Democrat Dianne Feinstein, California's senior U.S. senator, has thrown her weight behind the effort to defeat Proposition 19, the Regulate, Control and Tax Cannabis Initiative of 2010. Apparently Feinstein believes that California's present pot prohibition, which was initially enacted in 1913 yet has done nothing to reduce the plant's availability or use, is worth keeping.
Much of the public disagrees; that is why the voters this November will decide on an alternative. Proposition 19 would allow adults 21 years and older to privately possess and cultivate small quantities of marijuana for personal use. (Consuming marijuana in public would remain subject to punishment.) It would also permit local governments to regulate the retail sale and commercial cultivation of cannabis for adults.
Proposition 19's proponents maintain that the enactment of sensible regulations and age restrictions regarding marijuana's production, distribution and consumption will limit youth access to pot and better protect public safety. Feinstein disagrees, calling the measure "a jumbled legal nightmare that will make our highways, our workplaces and our communities less safe."
Let's assess her argument point by point. First, Proposition 19 explicitly states that it will not amend or undermine existing state law criminalizing motorists who operate a vehicle while impaired by pot. Driving under the influence of marijuana is already illegal in California, and violators are vigorously prosecuted. This fact will not change under the initiative.
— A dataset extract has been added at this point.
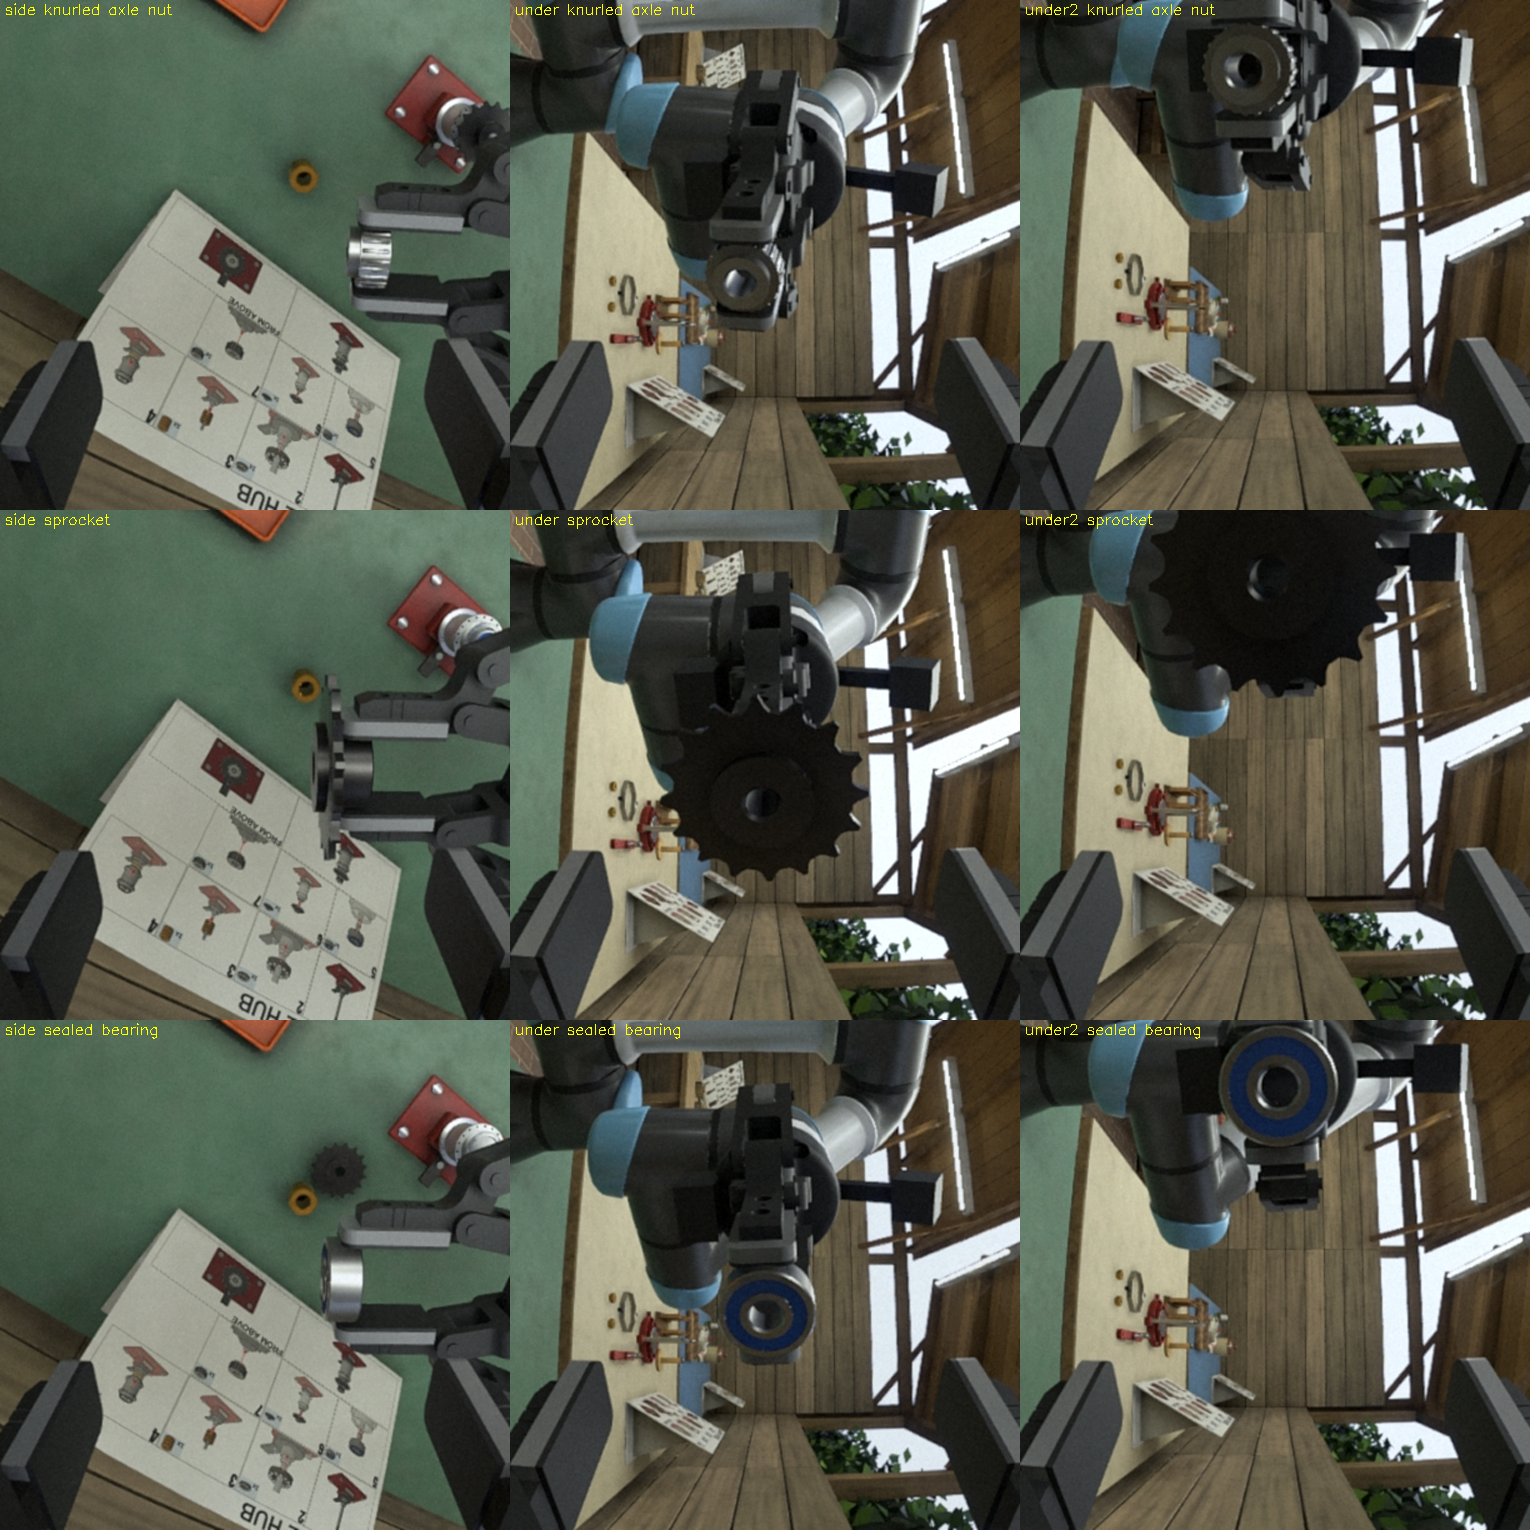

Second, Proposition 19 in no way undermines federal drug-free workplace rules, just as the state's 14-year experience with legalized medical marijuana has not done so. Further, it does not limit the ability of employers to sanction or fire employees who show up to work under the influence of pot. Just as a private or public employer today may dismiss workers for being impaired by legal alcohol, employers in the future will continue to be able to fire employees who arrive to work under the influence of marijuana.
Third, Proposition 19 seeks to enhance the safety of California's communities by removing the commercial cultivation and distribution of marijuana from criminal entrepreneurs and moving it into the hands of licensed, regulated business people.
Proposition 19 would also allow local governments to reallocate law enforcement resources toward more serious crimes. Presently in California, more than 60,000 people annually are arrested for minor marijuana possession offenses. Proposition 19 would eliminate many of these needless arrests. The measure's approval would unburden the courts, save millions in taxpayer dollars and allow police to spend their time targeting more serious criminal activity.
Marijuana is not a harmless substance, but this fact is precisely why its commercial distribution ought to be legal and regulated in a manner similar to the licensed distribution of alcohol and cigarettes, two legal substances that cause far greater harm to the individual user and to society as a whole than cannabis ever could. Society doesn't tax and regulate alcohol because it's innocuous; it does so because we recognize that it temporarily alters mood and behavior and thus should be regulated accordingly. There's no reason why this same principle ought not to apply to cannabis.
It is time to bring long-overdue oversight to a market that is presently unregulated, untaxed, uncontrolled and monopolized by criminal entrepreneurs. It is time to replace nearly 100 years of failed marijuana prohibition with a policy of sensible cannabis regulation.
Paul Armentano is the deputy director of NORML, the National Organization for the Reform of Marijuana Laws. He is the coauthor of the book, "Marijuana Is Safer: So Why Are We Driving People to Drink?" (Chelsea Green, 2009).